Катя сжимает губы. Потом отпускает их.
- Я рада, что дружу с тобой, - медленно сообщает она Машке. - Мне с тобой интересно. Потом - у тебя способности. Я не льщу, не думай, действительно так думаю, - при этих словах на щеках Машки появляется румянец. - И вообще... Ну, ты хороший человек. Только... Поздно уже. Давайте заканчивать, - она поворачивается ко мне. - И ложиться спать. А то завтра весь день продрыхнем. Ни погулять не успеем, ничего.
- Я только "за", - Машка вытягивает ноги и принимается болтать ими под одеялом. - Только я все равно считаю, что любовь есть, - тихо говорит она. - И, может быть, мне еще повезет ее встретить.

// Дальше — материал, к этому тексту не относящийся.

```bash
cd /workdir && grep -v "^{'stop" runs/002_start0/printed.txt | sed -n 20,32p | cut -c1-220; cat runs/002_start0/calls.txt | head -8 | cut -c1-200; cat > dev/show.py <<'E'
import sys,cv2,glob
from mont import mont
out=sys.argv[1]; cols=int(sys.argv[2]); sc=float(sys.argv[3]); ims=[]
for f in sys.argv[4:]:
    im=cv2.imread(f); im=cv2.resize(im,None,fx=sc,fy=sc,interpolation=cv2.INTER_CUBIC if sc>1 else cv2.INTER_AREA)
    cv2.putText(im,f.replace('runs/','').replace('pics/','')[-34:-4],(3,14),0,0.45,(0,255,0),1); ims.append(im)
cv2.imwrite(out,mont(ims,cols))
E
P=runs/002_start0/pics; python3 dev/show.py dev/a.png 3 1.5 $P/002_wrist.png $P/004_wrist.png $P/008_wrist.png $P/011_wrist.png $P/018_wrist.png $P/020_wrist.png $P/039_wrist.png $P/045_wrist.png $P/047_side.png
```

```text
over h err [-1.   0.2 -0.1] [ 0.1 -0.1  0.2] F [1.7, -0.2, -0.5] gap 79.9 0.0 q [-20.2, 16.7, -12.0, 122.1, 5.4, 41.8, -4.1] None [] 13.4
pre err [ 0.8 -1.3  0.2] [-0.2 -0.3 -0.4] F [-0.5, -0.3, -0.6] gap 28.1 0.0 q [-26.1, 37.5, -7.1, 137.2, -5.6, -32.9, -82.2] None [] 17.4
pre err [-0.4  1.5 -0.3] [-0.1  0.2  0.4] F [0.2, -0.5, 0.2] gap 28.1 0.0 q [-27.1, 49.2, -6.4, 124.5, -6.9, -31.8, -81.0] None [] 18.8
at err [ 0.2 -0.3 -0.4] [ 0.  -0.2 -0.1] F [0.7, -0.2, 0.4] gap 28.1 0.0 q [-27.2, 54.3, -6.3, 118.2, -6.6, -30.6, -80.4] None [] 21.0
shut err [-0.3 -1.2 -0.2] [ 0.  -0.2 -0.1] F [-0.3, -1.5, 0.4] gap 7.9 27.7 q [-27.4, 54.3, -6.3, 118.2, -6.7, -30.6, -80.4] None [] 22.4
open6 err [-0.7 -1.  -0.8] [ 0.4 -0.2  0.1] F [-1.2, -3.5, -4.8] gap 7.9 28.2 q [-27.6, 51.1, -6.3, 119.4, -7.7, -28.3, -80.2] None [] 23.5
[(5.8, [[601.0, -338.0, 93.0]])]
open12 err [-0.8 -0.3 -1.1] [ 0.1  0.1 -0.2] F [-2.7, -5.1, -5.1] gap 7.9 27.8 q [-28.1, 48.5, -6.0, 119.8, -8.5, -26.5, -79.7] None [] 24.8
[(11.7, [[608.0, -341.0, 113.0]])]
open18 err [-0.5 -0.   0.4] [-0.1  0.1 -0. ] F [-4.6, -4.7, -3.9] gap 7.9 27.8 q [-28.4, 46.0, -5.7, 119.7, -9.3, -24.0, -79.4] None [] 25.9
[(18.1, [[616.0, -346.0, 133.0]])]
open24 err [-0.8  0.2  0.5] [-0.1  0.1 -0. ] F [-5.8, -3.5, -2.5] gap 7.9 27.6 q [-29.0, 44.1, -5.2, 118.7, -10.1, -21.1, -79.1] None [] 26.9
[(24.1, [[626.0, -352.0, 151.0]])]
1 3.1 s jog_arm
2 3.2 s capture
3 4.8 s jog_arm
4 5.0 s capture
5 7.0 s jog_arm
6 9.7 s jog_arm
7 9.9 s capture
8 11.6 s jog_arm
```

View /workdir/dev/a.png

Мы все некоторое время молчим. Со стуком дергаются стрелки настенных часов. По-прежнему воет ветер за стенами. И почему-то кажется - по крайней мере мне - что мы одни во всем мире.
- Ну так вот, - начинаю я. - Девушка признается, насколько сильно она любит Роберта. А затем прибавляет, что сам он настолько прекрасен, что в любом случае бояться его не имеет смысла. Теперь удивляется Роберт. Спрашивает "почему". И Людочка отвечает, что истинно прекрасное не может быть ужасным, злым и черным. Прекрасное - это свет. И свет этот ранить или причинить вред может исключительно тем, что человек оказывается не в состоянии выдержать его ослепительности и чистоты.
Машка сопит, закрывшись до носа. Только глаза сверкают из-за края одеяла. Катя снисходительно улыбается.
- Роберт минуту или две просто вглядывается в Людочку. И вдруг начинает неузнаваемо меняться. И вот через несколько секунд перед девушкой предстает не человек, а ужасающий монстр, облик которого практически невозможно описать словами. Э-э, я не помню точно, что там где у него было, помню только, что он был поистине ужасающ. И Людочка, конечно же, сразу начинает терять сознание. Ну, от увиденного.
Машка принимается сопеть сильнее. А Катя уже не улыбается, а очень серьезно смотрит в мое лицо.
- А монстр тем временем вопрошает, любит ли она его и теперь.
- Ужас! - вскрикивает Машка.
- И вот на грани сознания, уже почти провалившись во тьму, она шепчет, что да, и сейчас любит. Любит так, что нет сил. И любовь эта навсегда.
Машка судорожно сглатывает, с шумом переводит дыхание. Катя не отрывается от моей физиономии.
- Э-э... И уже, короче, отрубившись, вдруг слышит, как это чудище говорит... Ну-у, может, и не говорит, а передает в мысли. Я не помню, честно. Ну, в общем, говорит "Я не знал, что такое любовь. Тебе повезло. Живи".
- Умг, - раздается со стороны Машки, а сама она укрывается с головой.
Все молчат. Беру стакан и делаю несколько глотков. Подруги молчать продолжают. Тогда я встаю, одергиваю ночную рубашку и говорю им:
- Это все. Конец. Можно спать.
В безмолвии, чувствуя себя несколько по-дурацки, шествую к туалету и уже от двери оборачиваюсь:
- Слушайте, чего вы застыли, как мумии? Да, такая история. В отличие от ваших все заканчивается хорошо. Все живы.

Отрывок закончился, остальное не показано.